About 500ml of water will be lost in moderate and low intensity aerobic exercise. If you exercise vigorously in the scorching sun, you will lose a lot of water, increase the concentration of salt in your blood, and increase the burden on your cardiovascular system. So if you don't replenish water in time, it will affect cardiovascular function.
Therefore, water replenishment should be divided into three stages: before, during and after. Follow the principle of less times. 250ml water can be added 20-30 minutes before exercise; Use 10- 15min intermittent supplement 100- 150ml water during exercise; Try to replenish as little as possible after exercise. Of course, this small amount of exercise also contains protein solution.

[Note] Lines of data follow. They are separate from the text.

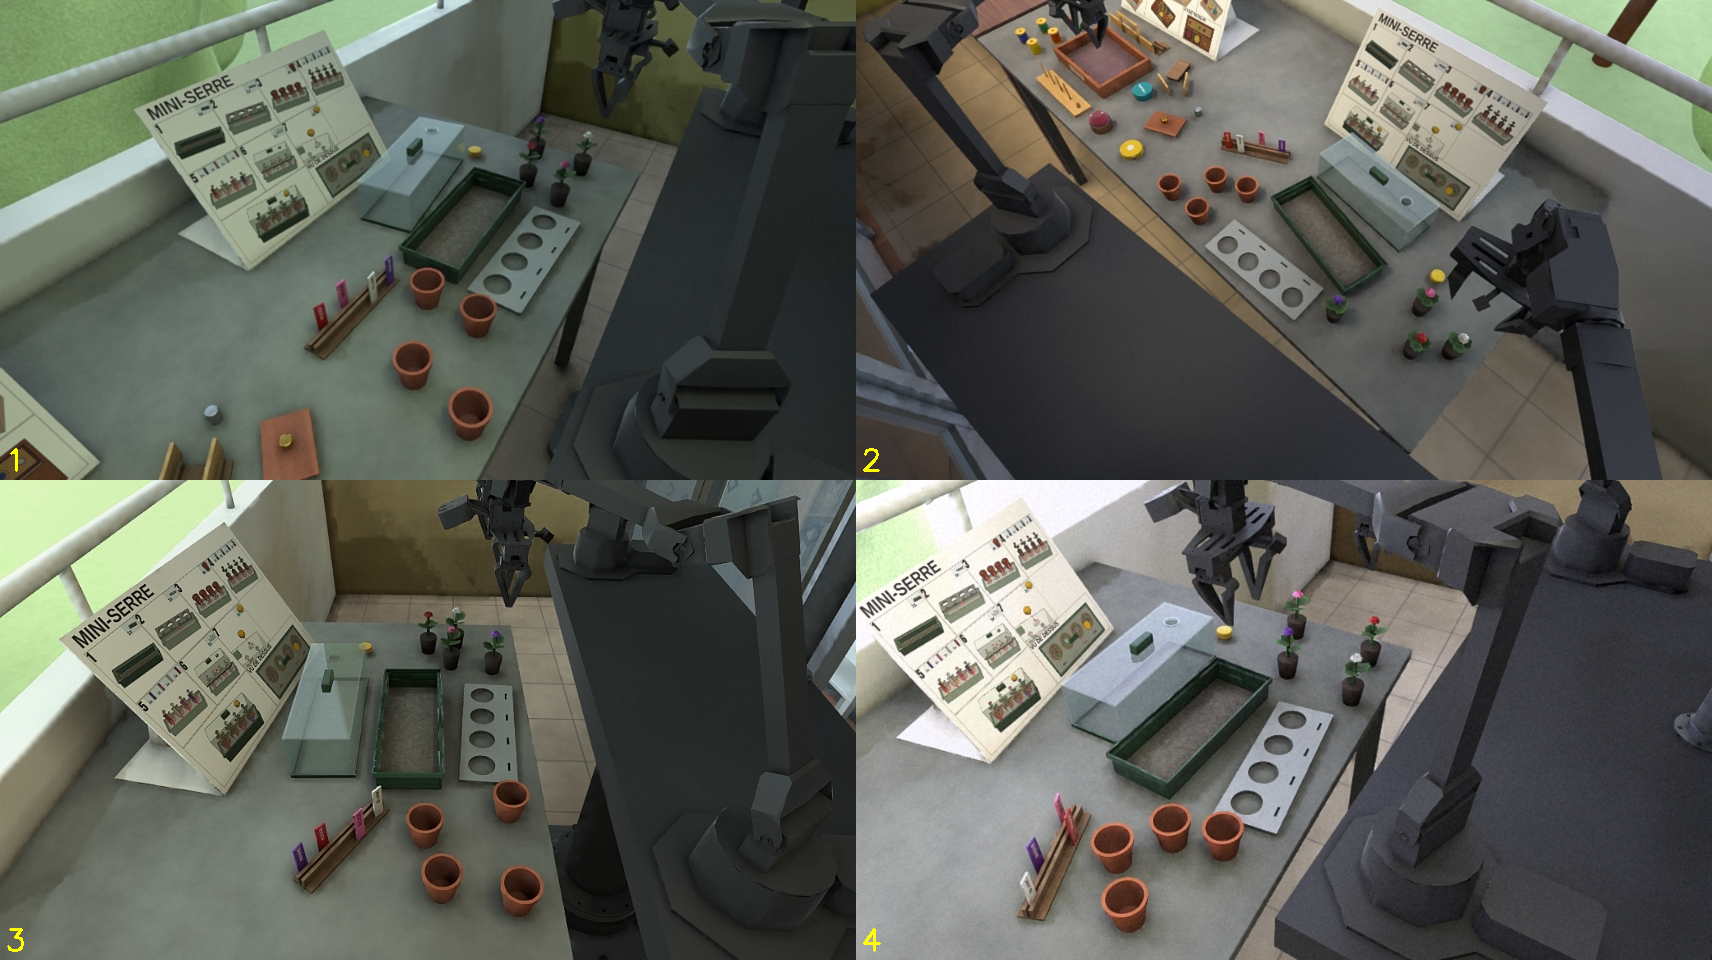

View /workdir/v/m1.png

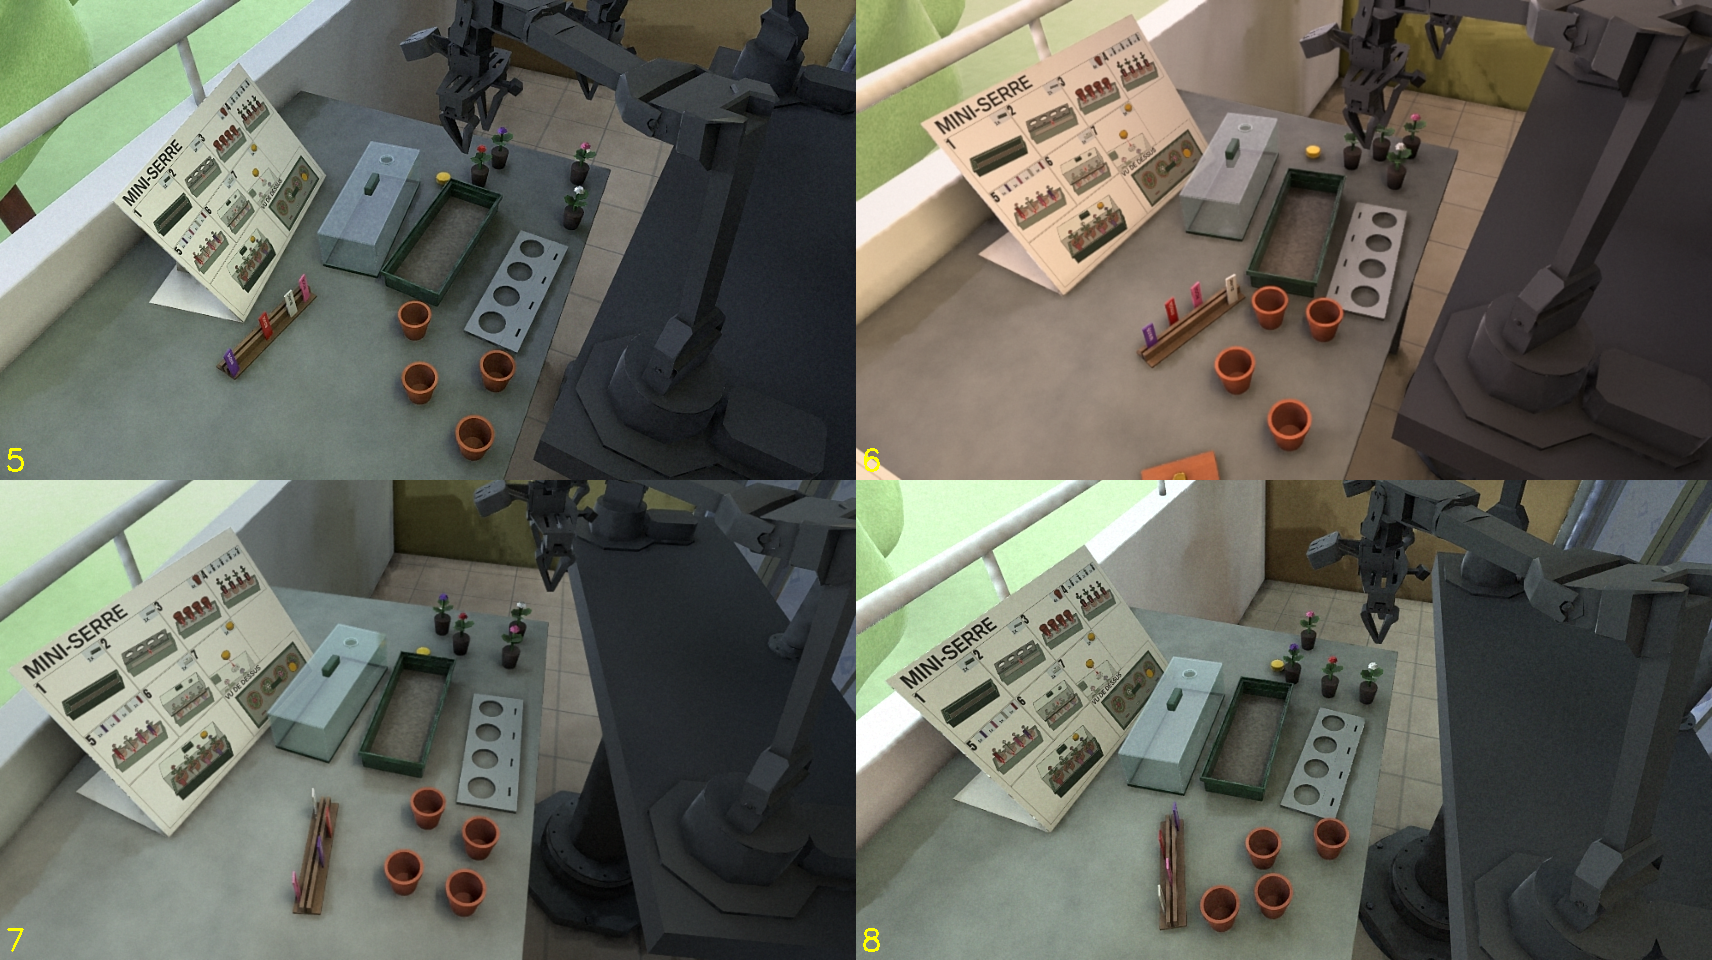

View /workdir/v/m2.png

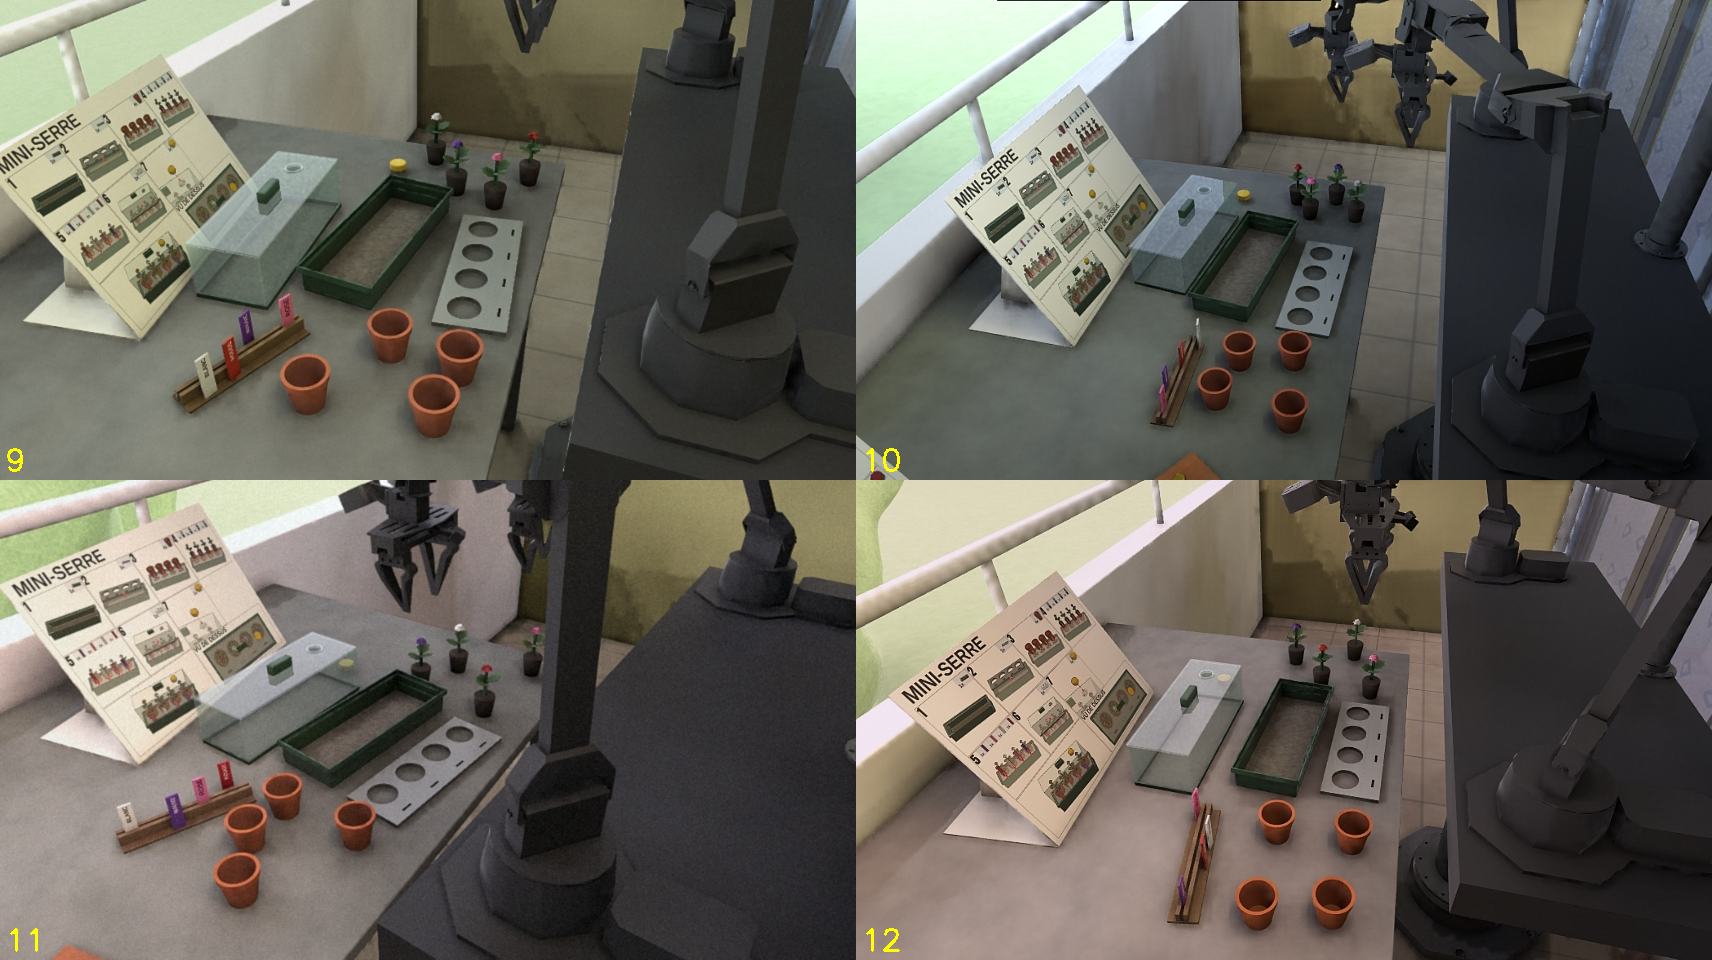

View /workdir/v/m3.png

After exercise, human blood will carry a lot of metabolic nutrients such as oxygen and gather in muscle tissue with high calorie consumption. At this time, if you eat and drink a lot (this big definition depends on your physical fitness), it will cause blood diversion between the digestive system and muscle tissue, which will not only increase the digestive burden of digestive system organs such as the stomach and lead to indigestion and other consequences, but also cause muscles to miss the best recovery opportunity just after exercise in the next few days, resulting in difficulty in recovery and prolonged pain time. Therefore, supplementing protein after exercise is the same as supplementing water, and you should drink it several times in 40 minutes. Remember not to take a bath after exercise, whether it's cold or hot. The reason is the same as eating vegetables. The reverse is also true. You can't do strenuous exercise just after eating.